Carlson, Kevin D. and Jinpei Wu. 2012. The Illusion of Statistical Control: Control Variable Practice in Management Research. Organizational Research Methods 15 (3): 413-435.
Abstract: The authors extend previous recommendations for improved control variable (CV) practice in management research by mapping the objectives for using statistical control to recommendations for research practice. Including CVs in research designs to permit statistical control of “nuisance” variance is a common research practice that is subject to well-documented and potentially serious problems. Yet because CVs are frequently weakly related to focal variables, they rarely influence the interpretation of results. As a result, current practice offers an illusion of statistical control when in fact little control actually occurs. The authors extend the growing literature on CV practice by examining the ambiguity of researchers' stated purposes for using statistical control that makes it difficult to determine whether common CV practice accomplishes any of these intents effectively. Guidelines for improving research practice are offered, including adopting a conservative stance toward the inclusion of CVs in the analysis of quasiexperimental and correlational designs guided by the principle “When in doubt, leave them out.”

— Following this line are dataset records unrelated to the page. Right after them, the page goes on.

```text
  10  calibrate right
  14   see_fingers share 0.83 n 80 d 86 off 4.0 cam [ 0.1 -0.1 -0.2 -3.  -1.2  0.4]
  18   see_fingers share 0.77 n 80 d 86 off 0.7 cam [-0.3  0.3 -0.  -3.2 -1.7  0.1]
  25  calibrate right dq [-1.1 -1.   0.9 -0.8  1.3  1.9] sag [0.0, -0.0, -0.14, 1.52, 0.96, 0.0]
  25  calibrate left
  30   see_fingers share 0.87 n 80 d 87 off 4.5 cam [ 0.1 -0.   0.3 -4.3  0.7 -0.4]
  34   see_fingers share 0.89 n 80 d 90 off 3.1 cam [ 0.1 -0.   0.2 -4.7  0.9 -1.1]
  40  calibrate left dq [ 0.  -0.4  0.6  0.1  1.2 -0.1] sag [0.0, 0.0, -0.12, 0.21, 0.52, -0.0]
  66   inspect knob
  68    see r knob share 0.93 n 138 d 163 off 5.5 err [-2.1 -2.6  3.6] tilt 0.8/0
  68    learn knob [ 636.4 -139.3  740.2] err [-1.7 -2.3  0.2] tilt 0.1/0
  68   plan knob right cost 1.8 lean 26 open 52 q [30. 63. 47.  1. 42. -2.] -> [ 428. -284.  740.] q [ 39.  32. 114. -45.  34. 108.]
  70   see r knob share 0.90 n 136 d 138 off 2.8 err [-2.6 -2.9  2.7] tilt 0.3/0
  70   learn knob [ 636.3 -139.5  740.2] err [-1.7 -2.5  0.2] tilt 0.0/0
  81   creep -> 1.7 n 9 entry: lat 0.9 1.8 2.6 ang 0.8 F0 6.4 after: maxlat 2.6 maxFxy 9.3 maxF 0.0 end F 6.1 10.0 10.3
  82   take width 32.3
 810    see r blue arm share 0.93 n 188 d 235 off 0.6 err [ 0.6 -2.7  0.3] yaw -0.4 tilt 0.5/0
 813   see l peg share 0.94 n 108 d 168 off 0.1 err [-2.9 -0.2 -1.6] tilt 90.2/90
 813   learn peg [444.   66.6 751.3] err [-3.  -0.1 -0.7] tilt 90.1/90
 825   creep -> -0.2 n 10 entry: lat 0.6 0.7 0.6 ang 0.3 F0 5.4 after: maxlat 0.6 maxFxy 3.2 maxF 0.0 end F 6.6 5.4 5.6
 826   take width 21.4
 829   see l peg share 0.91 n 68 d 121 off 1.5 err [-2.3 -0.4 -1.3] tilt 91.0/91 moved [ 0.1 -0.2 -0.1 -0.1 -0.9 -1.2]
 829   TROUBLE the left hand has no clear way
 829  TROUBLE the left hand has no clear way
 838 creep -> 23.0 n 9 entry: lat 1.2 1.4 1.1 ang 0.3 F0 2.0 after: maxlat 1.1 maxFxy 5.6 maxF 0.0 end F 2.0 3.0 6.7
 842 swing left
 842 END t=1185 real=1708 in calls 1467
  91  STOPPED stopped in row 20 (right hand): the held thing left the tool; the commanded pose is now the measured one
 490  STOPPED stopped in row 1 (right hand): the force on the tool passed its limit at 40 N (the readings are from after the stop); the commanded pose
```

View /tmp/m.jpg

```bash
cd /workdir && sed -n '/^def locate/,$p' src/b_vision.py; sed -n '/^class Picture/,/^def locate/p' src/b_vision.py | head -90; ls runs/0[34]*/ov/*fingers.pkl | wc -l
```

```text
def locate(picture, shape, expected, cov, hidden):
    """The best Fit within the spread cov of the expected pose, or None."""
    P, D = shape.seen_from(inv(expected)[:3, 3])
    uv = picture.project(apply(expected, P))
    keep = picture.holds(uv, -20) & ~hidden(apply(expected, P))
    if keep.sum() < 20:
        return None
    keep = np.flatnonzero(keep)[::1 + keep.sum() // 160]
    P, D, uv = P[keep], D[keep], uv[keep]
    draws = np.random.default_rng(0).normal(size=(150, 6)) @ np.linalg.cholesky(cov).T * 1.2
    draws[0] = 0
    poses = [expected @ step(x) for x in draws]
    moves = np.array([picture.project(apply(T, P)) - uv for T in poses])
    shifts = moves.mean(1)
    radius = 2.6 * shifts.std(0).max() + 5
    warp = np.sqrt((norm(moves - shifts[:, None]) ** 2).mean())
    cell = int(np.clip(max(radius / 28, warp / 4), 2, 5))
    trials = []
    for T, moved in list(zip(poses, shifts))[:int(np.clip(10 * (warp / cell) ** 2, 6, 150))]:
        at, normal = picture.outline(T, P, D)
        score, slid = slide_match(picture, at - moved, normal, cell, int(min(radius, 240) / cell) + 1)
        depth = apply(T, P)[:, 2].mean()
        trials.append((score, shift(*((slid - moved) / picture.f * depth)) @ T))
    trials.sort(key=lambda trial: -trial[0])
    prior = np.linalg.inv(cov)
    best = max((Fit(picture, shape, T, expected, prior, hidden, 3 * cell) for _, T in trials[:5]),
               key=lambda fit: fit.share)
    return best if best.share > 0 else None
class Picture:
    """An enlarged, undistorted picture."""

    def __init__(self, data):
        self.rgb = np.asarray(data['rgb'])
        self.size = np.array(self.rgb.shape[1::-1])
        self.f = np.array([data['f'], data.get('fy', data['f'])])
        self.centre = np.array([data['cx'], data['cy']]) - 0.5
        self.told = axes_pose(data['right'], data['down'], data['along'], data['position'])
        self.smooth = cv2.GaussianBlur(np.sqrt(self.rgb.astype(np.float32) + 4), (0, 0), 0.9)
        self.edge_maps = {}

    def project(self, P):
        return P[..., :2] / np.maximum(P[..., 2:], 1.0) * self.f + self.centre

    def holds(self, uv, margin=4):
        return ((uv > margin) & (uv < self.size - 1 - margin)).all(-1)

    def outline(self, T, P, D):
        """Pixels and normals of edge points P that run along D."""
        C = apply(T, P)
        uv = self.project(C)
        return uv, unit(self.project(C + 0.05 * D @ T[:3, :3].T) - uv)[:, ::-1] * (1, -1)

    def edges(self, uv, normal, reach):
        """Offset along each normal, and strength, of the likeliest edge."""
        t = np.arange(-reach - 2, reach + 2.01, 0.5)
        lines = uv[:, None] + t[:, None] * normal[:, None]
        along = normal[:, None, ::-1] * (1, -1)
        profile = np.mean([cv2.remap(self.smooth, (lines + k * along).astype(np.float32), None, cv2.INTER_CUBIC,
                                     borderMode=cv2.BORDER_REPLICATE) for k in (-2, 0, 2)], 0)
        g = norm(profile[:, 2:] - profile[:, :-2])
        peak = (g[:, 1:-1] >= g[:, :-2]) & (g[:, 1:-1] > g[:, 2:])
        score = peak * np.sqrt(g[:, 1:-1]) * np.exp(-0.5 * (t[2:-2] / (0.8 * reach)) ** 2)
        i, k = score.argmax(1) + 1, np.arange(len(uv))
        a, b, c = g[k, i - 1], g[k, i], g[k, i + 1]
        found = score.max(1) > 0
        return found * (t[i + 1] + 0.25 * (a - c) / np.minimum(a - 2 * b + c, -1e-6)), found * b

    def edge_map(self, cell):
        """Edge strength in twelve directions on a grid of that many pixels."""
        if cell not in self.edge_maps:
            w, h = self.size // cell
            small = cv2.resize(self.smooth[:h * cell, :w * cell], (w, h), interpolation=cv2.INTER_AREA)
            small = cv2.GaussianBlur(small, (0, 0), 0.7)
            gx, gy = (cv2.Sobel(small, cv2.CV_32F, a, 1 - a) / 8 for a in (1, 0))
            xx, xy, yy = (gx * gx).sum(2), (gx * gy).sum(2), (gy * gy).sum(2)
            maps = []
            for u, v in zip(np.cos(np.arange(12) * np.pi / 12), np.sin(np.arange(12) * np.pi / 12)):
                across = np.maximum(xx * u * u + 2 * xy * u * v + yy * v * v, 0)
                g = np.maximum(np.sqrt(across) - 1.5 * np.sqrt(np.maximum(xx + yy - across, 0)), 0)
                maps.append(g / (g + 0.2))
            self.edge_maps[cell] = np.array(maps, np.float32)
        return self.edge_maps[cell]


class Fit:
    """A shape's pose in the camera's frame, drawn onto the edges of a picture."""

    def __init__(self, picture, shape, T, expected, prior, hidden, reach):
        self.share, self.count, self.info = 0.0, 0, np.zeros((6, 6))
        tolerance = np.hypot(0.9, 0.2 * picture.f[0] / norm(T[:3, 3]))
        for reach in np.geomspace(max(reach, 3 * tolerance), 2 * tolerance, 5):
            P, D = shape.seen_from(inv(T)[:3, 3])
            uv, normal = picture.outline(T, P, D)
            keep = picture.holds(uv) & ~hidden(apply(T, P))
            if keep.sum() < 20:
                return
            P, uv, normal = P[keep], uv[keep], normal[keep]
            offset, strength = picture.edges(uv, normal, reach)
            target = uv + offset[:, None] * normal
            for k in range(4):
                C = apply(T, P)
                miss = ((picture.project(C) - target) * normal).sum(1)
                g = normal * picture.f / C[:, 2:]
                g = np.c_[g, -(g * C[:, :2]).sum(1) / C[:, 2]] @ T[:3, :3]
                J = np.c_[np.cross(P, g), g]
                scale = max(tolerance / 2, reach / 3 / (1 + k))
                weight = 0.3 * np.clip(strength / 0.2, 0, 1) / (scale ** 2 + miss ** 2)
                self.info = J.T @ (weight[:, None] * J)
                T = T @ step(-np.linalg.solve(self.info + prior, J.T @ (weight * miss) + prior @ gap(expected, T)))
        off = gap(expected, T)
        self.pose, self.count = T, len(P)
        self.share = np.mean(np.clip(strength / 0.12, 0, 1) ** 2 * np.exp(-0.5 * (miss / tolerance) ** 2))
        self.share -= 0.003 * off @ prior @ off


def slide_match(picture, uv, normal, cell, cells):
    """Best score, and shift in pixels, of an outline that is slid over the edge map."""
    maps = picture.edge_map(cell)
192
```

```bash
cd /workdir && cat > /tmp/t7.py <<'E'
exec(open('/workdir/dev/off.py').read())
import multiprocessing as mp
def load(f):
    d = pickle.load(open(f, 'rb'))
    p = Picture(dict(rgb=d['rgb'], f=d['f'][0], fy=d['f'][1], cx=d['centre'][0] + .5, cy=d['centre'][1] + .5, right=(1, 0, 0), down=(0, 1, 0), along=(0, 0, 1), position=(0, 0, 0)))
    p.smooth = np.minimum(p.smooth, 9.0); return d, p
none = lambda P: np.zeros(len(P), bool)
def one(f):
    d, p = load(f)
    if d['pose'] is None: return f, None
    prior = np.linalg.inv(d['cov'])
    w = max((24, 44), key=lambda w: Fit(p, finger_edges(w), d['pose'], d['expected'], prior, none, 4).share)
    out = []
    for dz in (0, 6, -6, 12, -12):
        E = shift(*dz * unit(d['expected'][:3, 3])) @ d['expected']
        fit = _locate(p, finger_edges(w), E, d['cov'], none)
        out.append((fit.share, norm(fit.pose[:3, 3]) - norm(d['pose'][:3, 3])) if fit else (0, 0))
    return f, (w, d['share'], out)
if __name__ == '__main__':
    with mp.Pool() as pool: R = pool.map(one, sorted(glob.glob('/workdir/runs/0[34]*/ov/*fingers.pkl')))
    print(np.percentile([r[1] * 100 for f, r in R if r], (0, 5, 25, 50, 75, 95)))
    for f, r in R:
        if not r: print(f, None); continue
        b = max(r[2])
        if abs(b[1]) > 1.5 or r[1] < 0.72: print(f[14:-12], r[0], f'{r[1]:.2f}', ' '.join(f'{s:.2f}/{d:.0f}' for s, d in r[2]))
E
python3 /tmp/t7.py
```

- What problems do the authors identify in using control variables in research, particularly in terms of misunderstanding relationships among variables and misinterpreting findings?
- Discuss how control variables are used in organizational research.
- What role do intervening variables (mediators, moderators) play in understanding relationships between dependent and independent variables?
- Please discuss how researchers may control for extraneous variables / effects through experimental or statistical means.
Goetz, Michal, et. al. 2012. A 12-Month Prospective, Observational Study of Treatment Regimen and Quality of Life Associated With ADHD in Central and Eastern Europe and Eastern Asia. Journal of Attention Disorders 16 (1): 44-59.
Abstract: Objectives: This prospective, observational, non-randomized study aimed to describe the relationship between treatment regimen prescribed and the quality of life (QoL) of ADHD patients in countries of Central and Eastern Europe (CEE) and Eastern Asia over 12 months. Methods: 977 Male and female patients aged 6-17 years seeking treatment for symptoms of ADHD were assessed using the Child and Adolescent Symptom Inventory-4 Parent Checklists, and the Clinical Global Impressions-ADHD-Severity scale. QoL was assessed using the Child Health and Illness Profile-Child Edition parent report form. Patients were grouped according to whether they were prescribed psycho- and/or pharmacotherapy (treatment) or not (no/‘other’ treatment). Results: No statistically significant differences were observed between cohorts (treatment vs. no/‘other’ treatment) in terms of change in QoL, although there was improvement over 12 months, with a greater improvement experienced by patients in the treatment cohort in both study regions (CEE and Eastern Asia). Psychoeducation/counselling and methylphenidate were the predominant ADHD treatments prescribed. Conclusions: Although both treatment and no/‘other’ treatment cohorts showed improvements in mean QoL over 12 months, the difference was small and not statistically significant. A major limitation was the higher than anticipated number of patients switching treatments, predominantly from the no/‘other’ treatment cohort.
- Please discuss how the researchers of this article make use of the observational study approach to test for relationships between variables.
- Please discuss how participants were chosen and grouped for the purposes of this study. Were there any potential biases in the cohort that was created?
- Please discuss what limitations may be apparent in this study (particularly in terms of patient switching).
Spector, Paul E., and Michael T. Brannick. 2011. Methodological Urban Legends: The Misuse of Statistical Control Variables. Organizational Research Methods 14 (2): 287-305.
Abstract: The automatic or blind inclusion of control variables in multiple regression and other analyses, intended to purify observed relationships among variables of interest, is widespread and can be considered an example of practice based on a methodological urban legend. Inclusion of such variables in most cases implicitly assumes that the control variables are somehow either contaminating the measurement of the variables of interest or affecting the underlying constructs, thus distorting observed relationships among them. There are, however, a number of alternative mechanisms that would produce the same statistical results, thus throwing into question whether inclusion of control variables has led to more or less accurate interpretation of results. The authors propose that researchers should be explicit rather than implicit regarding the role of control variables and match hypotheses precisely to both the choice of variables and the choice of analyses. The authors further propose that researchers avoid testing models in which demographic variables serve as proxies for variables that are of real theoretical interest in their data.
- What concerns do the authors discuss on including control variables into multiple regression or other types of analyses, particularly in terms of interpreting the results?
- What role do control variables play as extraneous variables in the research process?
- What recommendations do the authors have for researchers in selecting control variables that are of value to their study?